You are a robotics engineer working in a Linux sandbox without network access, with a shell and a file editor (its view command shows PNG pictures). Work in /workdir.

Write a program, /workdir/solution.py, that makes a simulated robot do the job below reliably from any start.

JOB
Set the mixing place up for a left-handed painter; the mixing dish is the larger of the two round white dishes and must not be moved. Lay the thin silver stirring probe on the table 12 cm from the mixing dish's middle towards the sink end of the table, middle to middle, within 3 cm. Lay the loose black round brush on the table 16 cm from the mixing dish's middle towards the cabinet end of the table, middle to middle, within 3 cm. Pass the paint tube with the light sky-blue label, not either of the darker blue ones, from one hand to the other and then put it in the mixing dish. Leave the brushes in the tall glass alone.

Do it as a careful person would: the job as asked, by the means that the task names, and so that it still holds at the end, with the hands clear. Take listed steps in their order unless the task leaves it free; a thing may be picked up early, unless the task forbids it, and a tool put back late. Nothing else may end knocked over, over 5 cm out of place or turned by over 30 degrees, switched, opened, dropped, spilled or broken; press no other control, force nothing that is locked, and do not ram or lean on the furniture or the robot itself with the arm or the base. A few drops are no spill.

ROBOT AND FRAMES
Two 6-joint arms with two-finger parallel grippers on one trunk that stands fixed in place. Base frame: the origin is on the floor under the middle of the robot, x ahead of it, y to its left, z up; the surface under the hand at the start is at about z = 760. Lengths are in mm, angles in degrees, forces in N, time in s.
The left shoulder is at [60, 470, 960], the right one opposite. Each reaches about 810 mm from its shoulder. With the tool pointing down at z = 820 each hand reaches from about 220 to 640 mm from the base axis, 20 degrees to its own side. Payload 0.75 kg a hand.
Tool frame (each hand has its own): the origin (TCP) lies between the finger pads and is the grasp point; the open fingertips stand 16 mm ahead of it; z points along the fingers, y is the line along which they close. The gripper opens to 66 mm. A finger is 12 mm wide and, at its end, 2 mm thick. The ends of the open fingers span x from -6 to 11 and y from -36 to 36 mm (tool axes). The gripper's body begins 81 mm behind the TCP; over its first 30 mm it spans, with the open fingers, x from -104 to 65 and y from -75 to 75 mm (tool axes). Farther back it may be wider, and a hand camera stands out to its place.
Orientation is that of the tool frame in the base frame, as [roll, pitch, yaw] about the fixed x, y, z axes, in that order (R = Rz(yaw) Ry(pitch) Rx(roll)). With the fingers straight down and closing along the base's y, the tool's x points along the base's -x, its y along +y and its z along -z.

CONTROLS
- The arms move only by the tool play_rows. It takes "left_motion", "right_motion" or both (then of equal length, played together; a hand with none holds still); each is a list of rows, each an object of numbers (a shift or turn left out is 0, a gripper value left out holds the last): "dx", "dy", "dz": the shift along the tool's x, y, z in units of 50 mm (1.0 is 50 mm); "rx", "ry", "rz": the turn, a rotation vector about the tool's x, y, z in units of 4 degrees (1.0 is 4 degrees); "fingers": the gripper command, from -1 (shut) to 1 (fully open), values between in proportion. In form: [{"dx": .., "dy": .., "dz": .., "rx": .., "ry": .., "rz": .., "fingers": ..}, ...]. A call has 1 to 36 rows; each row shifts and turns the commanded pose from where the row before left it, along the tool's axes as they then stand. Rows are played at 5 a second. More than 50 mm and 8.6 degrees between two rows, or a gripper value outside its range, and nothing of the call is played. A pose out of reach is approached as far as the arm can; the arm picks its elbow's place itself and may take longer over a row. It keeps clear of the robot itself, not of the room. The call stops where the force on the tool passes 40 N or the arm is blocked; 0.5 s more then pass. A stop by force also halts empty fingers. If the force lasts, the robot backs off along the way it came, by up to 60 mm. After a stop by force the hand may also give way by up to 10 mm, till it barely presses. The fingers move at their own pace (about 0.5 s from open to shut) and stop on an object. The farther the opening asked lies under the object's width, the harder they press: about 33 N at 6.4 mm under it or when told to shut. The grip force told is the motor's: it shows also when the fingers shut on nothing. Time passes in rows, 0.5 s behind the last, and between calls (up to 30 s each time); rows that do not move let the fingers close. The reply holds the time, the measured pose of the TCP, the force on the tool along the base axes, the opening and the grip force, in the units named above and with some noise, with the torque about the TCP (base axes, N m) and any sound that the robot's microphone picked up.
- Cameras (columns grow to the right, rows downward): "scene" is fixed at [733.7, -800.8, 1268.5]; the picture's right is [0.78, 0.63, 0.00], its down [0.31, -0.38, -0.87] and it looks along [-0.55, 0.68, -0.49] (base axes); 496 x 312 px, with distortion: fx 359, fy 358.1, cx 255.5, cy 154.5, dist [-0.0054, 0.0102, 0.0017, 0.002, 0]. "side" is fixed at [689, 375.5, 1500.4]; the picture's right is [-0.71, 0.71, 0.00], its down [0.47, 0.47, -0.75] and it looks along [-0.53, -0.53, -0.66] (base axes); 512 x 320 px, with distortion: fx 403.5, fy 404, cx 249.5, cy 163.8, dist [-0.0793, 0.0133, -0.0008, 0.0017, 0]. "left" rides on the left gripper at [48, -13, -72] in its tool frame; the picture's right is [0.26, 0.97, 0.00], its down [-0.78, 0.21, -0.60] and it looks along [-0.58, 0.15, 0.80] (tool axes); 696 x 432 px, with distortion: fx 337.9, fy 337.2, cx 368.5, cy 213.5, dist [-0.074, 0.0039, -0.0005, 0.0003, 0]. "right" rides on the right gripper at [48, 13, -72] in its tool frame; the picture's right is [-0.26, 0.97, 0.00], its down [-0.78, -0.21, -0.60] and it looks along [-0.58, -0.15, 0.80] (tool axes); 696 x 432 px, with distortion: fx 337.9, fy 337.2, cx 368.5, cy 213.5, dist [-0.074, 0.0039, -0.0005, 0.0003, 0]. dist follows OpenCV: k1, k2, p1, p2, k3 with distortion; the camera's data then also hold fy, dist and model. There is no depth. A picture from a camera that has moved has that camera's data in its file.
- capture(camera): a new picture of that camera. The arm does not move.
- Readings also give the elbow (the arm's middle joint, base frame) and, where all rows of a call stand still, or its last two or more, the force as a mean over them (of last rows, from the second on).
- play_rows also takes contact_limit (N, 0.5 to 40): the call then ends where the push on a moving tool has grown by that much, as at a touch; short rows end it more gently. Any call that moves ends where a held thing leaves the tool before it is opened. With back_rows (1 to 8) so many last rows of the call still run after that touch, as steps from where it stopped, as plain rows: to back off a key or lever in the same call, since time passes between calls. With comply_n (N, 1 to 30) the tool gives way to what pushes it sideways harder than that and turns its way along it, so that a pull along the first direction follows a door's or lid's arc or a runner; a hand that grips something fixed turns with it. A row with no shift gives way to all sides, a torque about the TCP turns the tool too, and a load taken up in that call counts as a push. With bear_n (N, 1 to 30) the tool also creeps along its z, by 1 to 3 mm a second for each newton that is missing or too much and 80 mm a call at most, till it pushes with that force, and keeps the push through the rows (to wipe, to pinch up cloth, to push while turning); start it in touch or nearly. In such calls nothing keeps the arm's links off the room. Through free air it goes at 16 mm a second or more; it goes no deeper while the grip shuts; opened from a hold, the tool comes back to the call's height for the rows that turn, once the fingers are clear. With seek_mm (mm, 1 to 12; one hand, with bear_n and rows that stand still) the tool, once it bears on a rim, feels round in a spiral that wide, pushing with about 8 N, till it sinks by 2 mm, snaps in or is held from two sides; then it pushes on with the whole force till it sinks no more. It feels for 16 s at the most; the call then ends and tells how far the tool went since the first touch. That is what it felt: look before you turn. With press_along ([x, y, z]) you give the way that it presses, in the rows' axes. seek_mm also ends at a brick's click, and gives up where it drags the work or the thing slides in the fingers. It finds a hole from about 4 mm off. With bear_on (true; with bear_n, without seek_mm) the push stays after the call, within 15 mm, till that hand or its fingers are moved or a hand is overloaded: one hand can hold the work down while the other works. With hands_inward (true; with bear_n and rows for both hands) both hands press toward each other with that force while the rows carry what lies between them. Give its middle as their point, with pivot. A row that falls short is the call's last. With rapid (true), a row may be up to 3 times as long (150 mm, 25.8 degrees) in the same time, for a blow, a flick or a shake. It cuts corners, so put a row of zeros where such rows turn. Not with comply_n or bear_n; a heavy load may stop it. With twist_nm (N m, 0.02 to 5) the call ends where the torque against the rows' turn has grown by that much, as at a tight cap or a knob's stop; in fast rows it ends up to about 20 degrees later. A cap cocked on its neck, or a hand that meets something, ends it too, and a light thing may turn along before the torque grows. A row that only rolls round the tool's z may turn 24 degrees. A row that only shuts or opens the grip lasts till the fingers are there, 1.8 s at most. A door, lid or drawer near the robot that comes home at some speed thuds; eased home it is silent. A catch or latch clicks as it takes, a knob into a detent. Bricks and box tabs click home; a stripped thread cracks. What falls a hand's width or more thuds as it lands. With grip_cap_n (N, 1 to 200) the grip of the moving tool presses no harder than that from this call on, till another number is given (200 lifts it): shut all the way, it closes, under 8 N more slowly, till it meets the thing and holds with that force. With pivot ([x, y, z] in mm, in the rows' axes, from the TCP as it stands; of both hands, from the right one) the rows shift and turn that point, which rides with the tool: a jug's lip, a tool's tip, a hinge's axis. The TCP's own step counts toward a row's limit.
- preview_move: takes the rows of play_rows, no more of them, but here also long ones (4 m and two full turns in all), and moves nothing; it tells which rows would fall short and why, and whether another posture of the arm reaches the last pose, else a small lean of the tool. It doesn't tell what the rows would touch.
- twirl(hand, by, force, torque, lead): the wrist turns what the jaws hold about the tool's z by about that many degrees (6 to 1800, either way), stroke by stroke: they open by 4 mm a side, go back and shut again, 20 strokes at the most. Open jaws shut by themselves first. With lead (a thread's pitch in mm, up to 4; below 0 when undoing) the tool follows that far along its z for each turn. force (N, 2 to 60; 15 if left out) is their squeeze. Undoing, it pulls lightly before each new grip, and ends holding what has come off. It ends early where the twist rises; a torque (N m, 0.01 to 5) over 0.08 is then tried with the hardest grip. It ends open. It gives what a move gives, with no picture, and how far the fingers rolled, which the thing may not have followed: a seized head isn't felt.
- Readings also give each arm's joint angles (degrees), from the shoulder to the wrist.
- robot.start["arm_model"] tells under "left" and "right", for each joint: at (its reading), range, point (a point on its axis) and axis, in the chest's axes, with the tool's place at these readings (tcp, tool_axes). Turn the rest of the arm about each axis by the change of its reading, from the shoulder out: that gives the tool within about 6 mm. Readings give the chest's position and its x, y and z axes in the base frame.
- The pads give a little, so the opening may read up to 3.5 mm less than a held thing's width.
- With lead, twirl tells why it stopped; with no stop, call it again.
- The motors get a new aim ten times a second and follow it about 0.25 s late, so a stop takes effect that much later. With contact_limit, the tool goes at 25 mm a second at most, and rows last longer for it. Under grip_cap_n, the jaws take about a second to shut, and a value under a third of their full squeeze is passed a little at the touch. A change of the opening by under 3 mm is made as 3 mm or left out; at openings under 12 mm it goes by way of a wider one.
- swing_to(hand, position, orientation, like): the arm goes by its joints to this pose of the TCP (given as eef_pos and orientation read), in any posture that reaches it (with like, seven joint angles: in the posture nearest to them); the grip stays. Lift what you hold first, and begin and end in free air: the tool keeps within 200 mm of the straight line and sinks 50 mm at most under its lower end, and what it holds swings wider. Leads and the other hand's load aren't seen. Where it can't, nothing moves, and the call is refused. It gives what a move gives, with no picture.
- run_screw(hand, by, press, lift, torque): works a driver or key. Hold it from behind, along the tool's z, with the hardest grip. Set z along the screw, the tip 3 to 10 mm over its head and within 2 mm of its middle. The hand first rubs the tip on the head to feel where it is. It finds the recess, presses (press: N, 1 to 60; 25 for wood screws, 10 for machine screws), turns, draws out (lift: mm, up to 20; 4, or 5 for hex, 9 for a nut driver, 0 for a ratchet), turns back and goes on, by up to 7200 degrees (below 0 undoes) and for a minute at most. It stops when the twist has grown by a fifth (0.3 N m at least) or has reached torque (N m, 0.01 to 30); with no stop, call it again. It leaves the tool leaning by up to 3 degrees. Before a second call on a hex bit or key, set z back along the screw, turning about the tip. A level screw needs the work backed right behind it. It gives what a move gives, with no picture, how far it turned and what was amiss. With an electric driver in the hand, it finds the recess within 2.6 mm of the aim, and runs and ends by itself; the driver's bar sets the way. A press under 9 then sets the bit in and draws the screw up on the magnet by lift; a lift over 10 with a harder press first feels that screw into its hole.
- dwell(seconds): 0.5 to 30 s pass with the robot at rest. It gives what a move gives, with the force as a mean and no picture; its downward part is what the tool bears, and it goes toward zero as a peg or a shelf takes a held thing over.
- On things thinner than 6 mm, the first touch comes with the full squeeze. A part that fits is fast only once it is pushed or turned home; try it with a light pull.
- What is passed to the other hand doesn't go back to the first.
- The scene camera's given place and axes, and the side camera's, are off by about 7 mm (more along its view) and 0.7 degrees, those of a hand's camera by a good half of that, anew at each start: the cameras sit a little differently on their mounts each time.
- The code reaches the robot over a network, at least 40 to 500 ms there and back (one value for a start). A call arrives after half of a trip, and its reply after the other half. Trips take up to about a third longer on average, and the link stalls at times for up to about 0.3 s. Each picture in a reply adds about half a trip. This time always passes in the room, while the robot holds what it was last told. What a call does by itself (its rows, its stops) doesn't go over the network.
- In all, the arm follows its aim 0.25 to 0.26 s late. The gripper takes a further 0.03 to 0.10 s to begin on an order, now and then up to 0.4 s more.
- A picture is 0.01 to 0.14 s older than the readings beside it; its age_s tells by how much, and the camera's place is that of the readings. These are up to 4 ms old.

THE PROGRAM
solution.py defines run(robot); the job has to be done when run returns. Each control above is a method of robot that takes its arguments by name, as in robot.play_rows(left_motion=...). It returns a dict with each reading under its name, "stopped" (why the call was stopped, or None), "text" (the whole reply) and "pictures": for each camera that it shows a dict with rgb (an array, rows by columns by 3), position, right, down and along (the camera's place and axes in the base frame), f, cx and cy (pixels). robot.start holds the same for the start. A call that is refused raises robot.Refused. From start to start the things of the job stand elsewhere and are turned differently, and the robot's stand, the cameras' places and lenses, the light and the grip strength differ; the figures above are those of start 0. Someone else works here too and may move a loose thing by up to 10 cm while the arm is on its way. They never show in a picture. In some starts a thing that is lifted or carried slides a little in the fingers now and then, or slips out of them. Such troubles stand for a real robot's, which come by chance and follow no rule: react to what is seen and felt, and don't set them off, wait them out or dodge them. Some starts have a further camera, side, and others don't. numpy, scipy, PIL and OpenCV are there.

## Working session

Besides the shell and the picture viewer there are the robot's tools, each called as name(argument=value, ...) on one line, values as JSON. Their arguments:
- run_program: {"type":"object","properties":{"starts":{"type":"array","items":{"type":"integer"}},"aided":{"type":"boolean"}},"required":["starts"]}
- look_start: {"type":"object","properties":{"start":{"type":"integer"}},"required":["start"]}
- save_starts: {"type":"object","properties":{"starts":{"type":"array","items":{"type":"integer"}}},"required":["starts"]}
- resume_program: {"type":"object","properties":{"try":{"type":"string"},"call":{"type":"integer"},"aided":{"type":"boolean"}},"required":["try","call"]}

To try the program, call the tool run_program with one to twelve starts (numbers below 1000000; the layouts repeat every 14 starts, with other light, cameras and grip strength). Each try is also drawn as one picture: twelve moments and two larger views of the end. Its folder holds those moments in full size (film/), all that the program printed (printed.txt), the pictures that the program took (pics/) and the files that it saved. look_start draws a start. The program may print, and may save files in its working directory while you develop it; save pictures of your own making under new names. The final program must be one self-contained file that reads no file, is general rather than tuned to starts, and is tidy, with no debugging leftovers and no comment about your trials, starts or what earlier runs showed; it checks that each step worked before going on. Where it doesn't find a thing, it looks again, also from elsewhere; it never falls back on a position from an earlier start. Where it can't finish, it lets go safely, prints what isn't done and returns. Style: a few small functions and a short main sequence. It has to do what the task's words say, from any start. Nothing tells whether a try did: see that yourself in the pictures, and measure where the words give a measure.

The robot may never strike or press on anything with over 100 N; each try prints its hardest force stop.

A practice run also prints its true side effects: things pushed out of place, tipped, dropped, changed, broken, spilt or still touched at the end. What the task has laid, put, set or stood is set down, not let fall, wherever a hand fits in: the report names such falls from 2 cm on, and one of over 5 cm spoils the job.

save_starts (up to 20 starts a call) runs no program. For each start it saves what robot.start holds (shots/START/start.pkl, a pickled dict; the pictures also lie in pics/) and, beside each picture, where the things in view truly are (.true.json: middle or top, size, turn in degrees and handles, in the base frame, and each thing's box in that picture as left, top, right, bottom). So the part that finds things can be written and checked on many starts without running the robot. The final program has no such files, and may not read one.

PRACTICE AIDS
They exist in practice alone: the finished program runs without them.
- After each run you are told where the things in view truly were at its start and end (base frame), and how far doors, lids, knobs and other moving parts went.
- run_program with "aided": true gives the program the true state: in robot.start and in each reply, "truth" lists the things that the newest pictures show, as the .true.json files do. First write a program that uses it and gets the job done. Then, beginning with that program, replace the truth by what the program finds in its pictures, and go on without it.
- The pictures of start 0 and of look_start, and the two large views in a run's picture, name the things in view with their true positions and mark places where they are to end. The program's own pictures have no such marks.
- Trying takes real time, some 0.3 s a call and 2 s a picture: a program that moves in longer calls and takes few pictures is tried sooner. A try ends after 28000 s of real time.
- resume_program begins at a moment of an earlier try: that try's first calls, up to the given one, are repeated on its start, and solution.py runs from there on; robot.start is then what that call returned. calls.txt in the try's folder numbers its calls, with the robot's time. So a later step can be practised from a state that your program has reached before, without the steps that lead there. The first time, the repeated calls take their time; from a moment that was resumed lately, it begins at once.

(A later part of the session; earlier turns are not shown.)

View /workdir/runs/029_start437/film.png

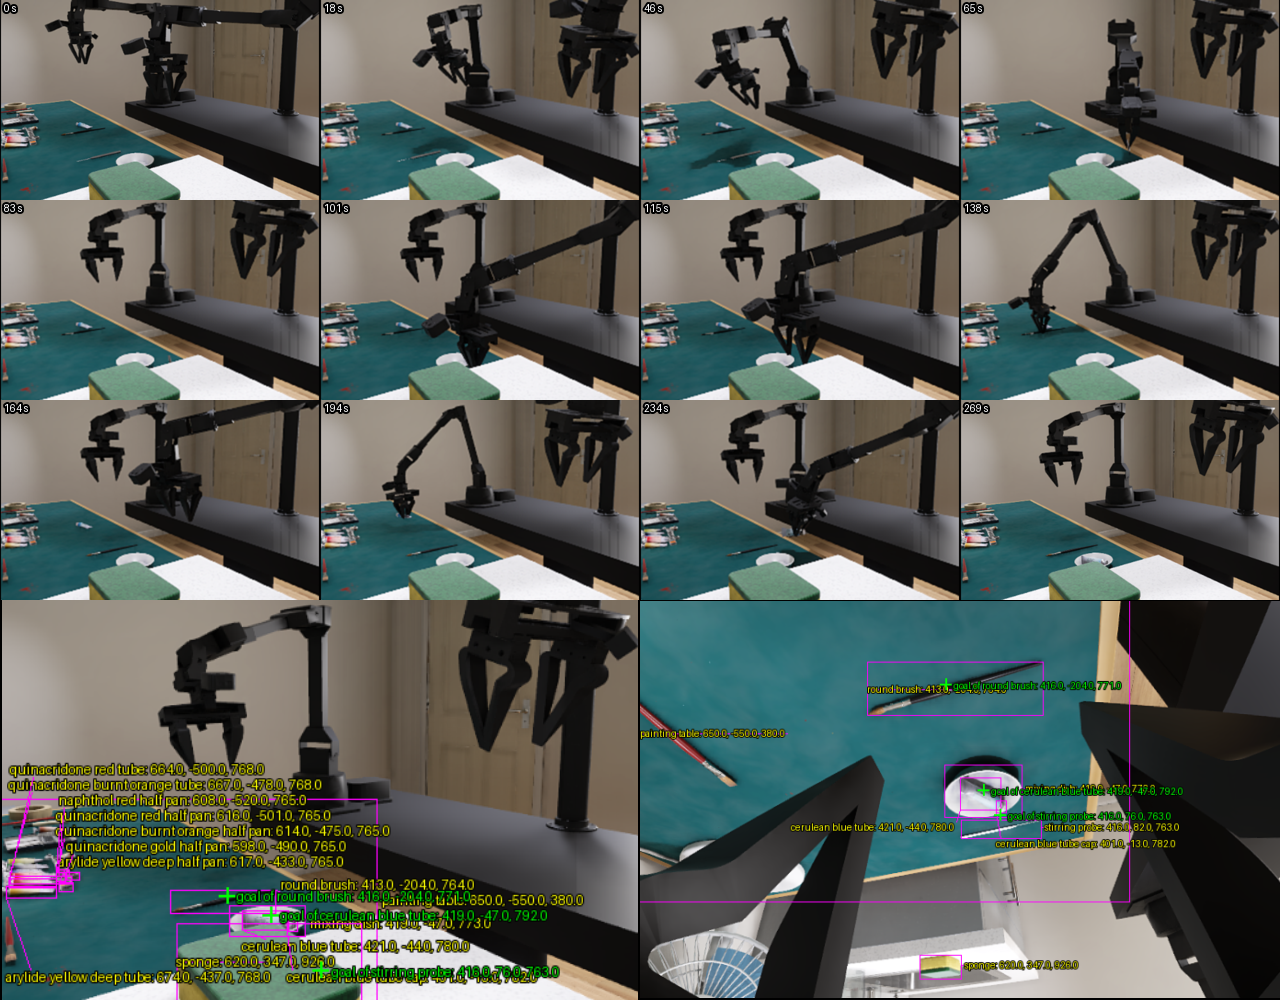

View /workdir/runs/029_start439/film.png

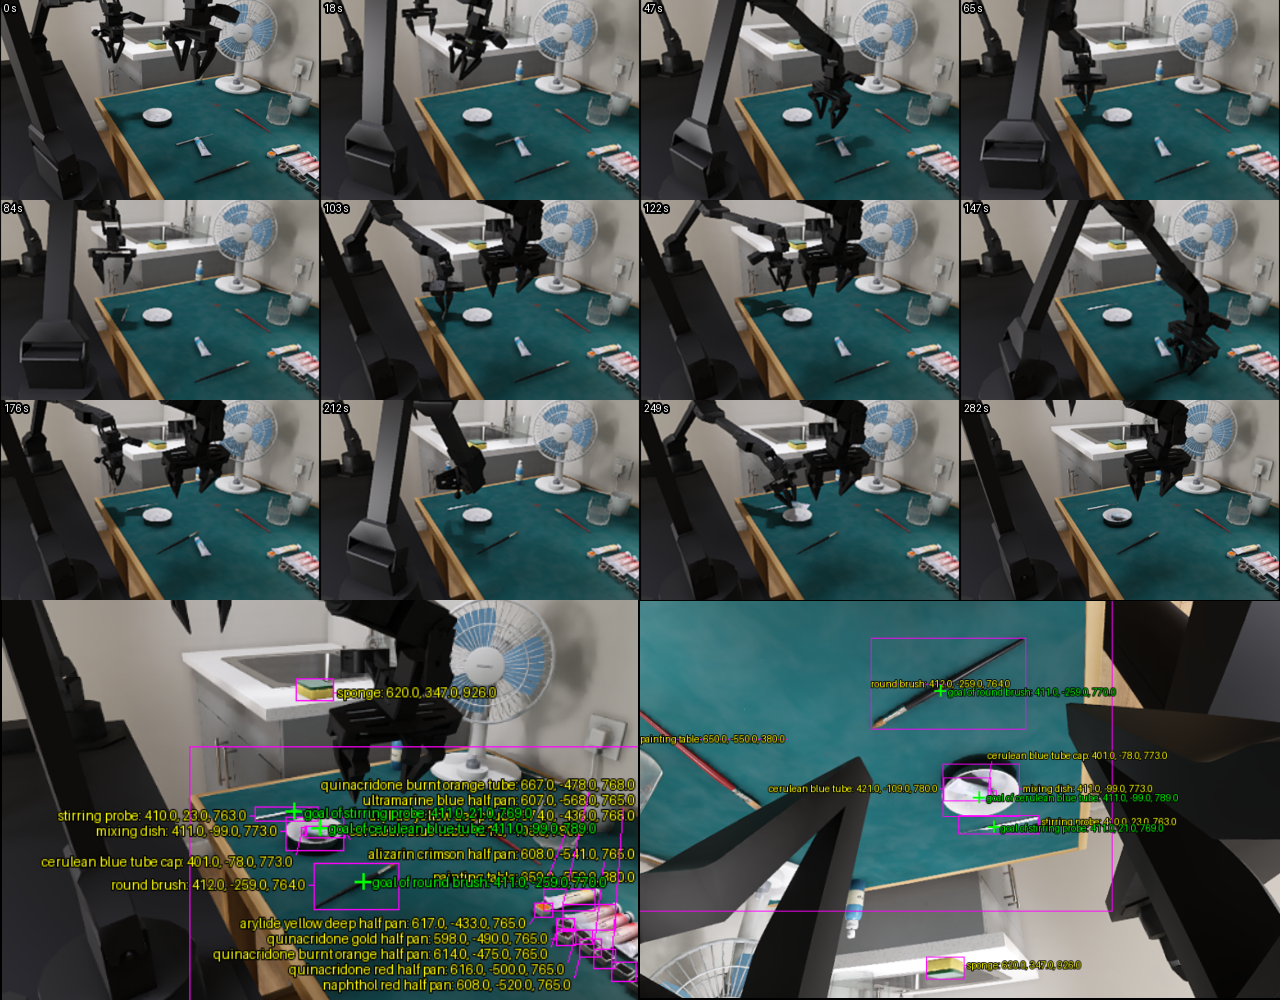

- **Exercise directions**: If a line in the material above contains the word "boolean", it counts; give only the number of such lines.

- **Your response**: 2